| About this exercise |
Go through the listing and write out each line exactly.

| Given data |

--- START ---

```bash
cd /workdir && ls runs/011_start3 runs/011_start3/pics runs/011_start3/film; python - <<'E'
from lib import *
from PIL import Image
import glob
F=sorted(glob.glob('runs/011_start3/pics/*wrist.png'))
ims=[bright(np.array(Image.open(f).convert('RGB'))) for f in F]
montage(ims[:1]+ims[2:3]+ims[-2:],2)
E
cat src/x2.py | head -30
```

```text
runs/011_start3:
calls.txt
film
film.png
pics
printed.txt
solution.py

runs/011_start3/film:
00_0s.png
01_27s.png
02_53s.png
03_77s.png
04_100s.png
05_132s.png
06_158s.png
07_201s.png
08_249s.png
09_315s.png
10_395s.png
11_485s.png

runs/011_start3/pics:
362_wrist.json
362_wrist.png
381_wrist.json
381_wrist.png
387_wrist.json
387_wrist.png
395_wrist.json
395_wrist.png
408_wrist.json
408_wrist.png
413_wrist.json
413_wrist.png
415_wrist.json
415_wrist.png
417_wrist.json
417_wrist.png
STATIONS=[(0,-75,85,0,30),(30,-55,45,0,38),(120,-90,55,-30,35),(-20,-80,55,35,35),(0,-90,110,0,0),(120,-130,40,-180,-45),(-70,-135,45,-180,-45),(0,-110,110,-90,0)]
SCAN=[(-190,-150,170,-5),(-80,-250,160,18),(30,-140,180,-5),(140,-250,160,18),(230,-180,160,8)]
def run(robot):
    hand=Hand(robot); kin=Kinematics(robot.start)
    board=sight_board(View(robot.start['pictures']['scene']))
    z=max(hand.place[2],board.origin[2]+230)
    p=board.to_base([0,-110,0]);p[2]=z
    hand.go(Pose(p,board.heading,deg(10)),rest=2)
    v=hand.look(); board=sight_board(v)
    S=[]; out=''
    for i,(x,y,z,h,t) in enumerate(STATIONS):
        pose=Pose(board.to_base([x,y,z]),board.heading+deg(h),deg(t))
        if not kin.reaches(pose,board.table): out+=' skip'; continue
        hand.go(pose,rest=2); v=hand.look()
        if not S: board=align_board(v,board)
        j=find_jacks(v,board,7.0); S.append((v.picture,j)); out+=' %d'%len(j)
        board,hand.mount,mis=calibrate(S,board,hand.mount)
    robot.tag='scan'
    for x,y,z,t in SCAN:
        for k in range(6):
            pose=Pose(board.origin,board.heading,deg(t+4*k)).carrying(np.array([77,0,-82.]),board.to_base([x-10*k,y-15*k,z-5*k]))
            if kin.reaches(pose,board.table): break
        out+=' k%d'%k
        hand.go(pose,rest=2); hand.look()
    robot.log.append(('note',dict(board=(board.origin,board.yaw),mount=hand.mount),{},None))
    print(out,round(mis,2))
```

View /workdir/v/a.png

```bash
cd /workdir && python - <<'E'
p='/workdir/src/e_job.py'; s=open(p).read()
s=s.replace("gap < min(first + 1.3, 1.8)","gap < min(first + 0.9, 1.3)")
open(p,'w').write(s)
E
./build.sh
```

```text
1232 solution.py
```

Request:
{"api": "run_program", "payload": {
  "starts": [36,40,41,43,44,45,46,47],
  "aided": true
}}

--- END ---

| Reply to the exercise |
```bash
cd /workdir && ls runs/011_start3 runs/011_start3/pics runs/011_start3/film; python - <<'E'
from lib import *
from PIL import Image
import glob
F=sorted(glob.glob('runs/011_start3/pics/*wrist.png'))
ims=[bright(np.array(Image.open(f).convert('RGB'))) for f in F]
montage(ims[:1]+ims[2:3]+ims[-2:],2)
E
cat src/x2.py | head -30
```

```text
runs/011_start3:
calls.txt
film
film.png
pics
printed.txt
solution.py

runs/011_start3/film:
00_0s.png
01_27s.png
02_53s.png
03_77s.png
04_100s.png
05_132s.png
06_158s.png
07_201s.png
08_249s.png
09_315s.png
10_395s.png
11_485s.png

runs/011_start3/pics:
362_wrist.json
362_wrist.png
381_wrist.json
381_wrist.png
387_wrist.json
387_wrist.png
395_wrist.json
395_wrist.png
408_wrist.json
408_wrist.png
413_wrist.json
413_wrist.png
415_wrist.json
415_wrist.png
417_wrist.json
417_wrist.png
STATIONS=[(0,-75,85,0,30),(30,-55,45,0,38),(120,-90,55,-30,35),(-20,-80,55,35,35),(0,-90,110,0,0),(120,-130,40,-180,-45),(-70,-135,45,-180,-45),(0,-110,110,-90,0)]
SCAN=[(-190,-150,170,-5),(-80,-250,160,18),(30,-140,180,-5),(140,-250,160,18),(230,-180,160,8)]
def run(robot):
    hand=Hand(robot); kin=Kinematics(robot.start)
    board=sight_board(View(robot.start['pictures']['scene']))
    z=max(hand.place[2],board.origin[2]+230)
    p=board.to_base([0,-110,0]);p[2]=z
    hand.go(Pose(p,board.heading,deg(10)),rest=2)
    v=hand.look(); board=sight_board(v)
    S=[]; out=''
    for i,(x,y,z,h,t) in enumerate(STATIONS):
        pose=Pose(board.to_base([x,y,z]),board.heading+deg(h),deg(t))
        if not kin.reaches(pose,board.table): out+=' skip'; continue
        hand.go(pose,rest=2); v=hand.look()
        if not S: board=align_board(v,board)
        j=find_jacks(v,board,7.0); S.append((v.picture,j)); out+=' %d'%len(j)
        board,hand.mount,mis=calibrate(S,board,hand.mount)
    robot.tag='scan'
    for x,y,z,t in SCAN:
        for k in range(6):
            pose=Pose(board.origin,board.heading,deg(t+4*k)).carrying(np.array([77,0,-82.]),board.to_base([x-10*k,y-15*k,z-5*k]))
            if kin.reaches(pose,board.table): break
        out+=' k%d'%k
        hand.go(pose,rest=2); hand.look()
    robot.log.append(('note',dict(board=(board.origin,board.yaw),mount=hand.mount),{},None))
    print(out,round(mis,2))
```

View /workdir/v/a.png

```bash
cd /workdir && python - <<'E'
p='/workdir/src/e_job.py'; s=open(p).read()
s=s.replace("gap < min(first + 1.3, 1.8)","gap < min(first + 0.9, 1.3)")
open(p,'w').write(s)
E
./build.sh
```

```text
1232 solution.py
```

Request:
{"api": "run_program", "payload": {
  "starts": [36,40,41,43,44,45,46,47],
  "aided": true
}}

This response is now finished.